Utah is the state by which I came into the West: the place that as an artist was best for me. I learned to write and to look at the world in Texas and Mississippi--wonderful places for storytelling--but I wanted to find a land, a place, large enough to hold the feelings I held about the world, about this life we've been given. I wanted to explore what was possible, not just probable. I wanted more space in both the imagination and beneath my feet. And Utah's red wilderness and its forests had, and still have for me, the beautiful density of reality I was seeking: a density and grounding that in turn allowed my imagination to wander.

The unprotected wilderness of the West is one of our greatest strengths as a country. Another is our imagination, our tendency to think rather than to accept--to challenge, to ask why and what if, to create rather than to destroy. This questioning is a kind of wildness, a kind of strength, that many have said is peculiarly American.

Why place that strength in jeopardy? To lose Utah's wilderness would be to strip westerners and all Americans of a raw and vital piece of our soul, our identity, and our ability to imagine.

As a nation we are facing a crisis of the imagination.

I have lived and camped throughout the diminishing West--the diminishing wild Americas--and report to you that we are in a deficit condition of both wilderness and imagination, that we've taken from the land far beyond its capacity to give.

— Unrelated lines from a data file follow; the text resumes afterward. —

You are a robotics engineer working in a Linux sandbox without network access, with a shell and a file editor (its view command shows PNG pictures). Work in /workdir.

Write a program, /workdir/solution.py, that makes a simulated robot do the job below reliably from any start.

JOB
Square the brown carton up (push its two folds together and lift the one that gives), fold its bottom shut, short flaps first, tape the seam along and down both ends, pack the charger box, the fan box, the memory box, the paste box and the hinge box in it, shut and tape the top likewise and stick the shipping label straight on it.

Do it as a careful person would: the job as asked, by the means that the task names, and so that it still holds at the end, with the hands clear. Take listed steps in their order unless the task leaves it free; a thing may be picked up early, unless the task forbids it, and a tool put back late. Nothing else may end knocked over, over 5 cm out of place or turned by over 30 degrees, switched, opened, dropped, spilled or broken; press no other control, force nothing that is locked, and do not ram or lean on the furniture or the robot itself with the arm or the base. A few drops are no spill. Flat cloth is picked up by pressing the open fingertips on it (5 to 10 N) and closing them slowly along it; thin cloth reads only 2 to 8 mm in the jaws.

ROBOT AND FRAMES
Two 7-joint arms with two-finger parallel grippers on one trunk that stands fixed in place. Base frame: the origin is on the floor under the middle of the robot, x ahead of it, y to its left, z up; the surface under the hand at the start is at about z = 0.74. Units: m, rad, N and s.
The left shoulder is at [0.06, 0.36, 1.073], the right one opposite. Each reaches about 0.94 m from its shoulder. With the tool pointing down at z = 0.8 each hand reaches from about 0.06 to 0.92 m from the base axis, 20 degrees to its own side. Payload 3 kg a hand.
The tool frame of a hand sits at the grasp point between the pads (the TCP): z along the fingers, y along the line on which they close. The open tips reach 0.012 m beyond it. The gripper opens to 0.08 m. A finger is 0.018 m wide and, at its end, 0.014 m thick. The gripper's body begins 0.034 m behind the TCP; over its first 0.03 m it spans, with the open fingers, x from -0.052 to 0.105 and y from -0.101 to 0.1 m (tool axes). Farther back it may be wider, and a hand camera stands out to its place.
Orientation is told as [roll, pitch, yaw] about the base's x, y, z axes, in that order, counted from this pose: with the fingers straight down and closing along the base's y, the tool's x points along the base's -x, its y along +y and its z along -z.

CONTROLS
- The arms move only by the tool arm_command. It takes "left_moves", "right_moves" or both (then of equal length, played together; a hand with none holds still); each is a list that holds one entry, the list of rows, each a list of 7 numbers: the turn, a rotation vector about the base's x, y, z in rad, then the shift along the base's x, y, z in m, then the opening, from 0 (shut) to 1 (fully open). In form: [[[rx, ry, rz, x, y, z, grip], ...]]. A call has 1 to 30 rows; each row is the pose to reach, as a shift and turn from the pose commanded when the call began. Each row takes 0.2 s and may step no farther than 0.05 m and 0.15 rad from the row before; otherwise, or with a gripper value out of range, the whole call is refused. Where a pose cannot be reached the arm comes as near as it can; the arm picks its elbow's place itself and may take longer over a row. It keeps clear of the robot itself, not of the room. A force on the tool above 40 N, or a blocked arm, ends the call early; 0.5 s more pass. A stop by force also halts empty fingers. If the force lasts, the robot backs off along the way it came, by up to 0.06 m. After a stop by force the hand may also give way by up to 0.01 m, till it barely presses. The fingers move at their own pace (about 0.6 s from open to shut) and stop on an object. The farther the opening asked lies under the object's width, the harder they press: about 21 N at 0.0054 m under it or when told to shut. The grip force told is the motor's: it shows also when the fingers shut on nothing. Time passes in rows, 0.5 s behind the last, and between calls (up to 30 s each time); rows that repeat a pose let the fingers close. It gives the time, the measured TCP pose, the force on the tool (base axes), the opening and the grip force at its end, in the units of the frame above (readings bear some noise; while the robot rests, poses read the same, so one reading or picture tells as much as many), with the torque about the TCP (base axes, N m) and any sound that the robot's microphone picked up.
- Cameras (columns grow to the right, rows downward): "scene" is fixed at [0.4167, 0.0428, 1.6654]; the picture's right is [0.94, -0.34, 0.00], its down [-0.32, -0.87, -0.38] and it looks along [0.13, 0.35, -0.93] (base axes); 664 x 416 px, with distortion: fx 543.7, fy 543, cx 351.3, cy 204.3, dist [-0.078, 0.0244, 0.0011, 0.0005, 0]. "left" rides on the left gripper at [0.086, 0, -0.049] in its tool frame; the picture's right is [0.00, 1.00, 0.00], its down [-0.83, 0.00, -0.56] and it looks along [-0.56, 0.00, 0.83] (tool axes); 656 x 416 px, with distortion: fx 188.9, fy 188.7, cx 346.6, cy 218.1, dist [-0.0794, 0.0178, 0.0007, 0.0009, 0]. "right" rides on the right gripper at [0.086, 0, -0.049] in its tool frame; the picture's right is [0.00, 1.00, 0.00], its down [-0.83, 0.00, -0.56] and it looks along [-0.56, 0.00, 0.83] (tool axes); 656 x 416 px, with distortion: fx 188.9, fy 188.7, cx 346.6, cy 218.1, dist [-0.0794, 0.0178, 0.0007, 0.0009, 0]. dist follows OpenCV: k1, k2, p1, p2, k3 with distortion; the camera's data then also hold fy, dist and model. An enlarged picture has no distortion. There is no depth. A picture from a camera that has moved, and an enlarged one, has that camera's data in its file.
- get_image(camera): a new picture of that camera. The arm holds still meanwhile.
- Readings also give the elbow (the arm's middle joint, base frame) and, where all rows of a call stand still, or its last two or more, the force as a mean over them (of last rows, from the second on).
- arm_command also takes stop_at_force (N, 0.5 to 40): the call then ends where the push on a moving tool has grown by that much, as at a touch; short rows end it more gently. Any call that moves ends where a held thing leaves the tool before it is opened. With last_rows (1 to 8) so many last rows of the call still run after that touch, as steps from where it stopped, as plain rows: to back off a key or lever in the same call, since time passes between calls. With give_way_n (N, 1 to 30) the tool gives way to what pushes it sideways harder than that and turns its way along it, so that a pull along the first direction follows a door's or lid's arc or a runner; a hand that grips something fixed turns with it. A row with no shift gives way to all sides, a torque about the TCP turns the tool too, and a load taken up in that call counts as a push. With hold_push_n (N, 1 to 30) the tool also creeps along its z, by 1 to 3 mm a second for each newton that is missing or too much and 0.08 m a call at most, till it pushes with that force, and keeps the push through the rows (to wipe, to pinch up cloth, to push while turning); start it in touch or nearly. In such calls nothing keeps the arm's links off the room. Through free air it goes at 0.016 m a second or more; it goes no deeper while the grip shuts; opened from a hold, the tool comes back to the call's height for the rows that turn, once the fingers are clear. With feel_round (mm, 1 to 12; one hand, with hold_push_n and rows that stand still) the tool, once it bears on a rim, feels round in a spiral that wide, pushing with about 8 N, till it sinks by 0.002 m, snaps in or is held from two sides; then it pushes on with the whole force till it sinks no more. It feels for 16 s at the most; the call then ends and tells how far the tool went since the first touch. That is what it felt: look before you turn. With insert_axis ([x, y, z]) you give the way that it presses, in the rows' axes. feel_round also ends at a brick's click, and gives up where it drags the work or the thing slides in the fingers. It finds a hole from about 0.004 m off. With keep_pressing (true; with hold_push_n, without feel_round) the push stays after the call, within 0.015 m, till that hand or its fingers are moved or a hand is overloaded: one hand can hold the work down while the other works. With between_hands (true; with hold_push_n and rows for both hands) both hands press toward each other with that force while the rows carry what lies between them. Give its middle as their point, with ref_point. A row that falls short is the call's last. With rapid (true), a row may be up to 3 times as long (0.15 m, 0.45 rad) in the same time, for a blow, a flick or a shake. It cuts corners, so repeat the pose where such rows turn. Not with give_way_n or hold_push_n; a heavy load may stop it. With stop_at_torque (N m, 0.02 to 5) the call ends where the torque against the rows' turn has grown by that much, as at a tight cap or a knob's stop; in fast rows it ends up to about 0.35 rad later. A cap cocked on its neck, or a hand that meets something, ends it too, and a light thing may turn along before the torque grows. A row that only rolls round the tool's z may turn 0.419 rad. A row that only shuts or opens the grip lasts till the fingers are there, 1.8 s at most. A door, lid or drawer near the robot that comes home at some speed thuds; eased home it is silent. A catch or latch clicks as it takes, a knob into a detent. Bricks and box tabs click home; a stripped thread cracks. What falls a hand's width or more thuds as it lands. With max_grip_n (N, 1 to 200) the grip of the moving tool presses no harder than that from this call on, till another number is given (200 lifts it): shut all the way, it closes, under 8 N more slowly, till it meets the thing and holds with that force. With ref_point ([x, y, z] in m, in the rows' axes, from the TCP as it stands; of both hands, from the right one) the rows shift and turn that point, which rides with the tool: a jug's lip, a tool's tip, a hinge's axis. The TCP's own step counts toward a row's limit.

If we were talking about inflation or interest rates, I believe most members of the government would do everything in their power to shut down this arc of loss we find ourselves in. We all know that what is rare is always valuable, and wilderness is our rarest and most imperiled resource of all.

To hold on to one of the last things truly American and truly unique--a sense of place in the American West--would be an act of strength and a continued source of great power. Not the West of the Marlboro Man and Chevrolet commercials, but the creative, healthy, and untouched West: the sage and piñon, the rock and sand, the small burrowing owls, the herons. The glitter of stars on a clear small pool of water.

The print of a deer or lion in the sand, in untouched country, as you sleep--it is these things that allow you, allow us, to continue being American, rather than something else, anything else, everything else.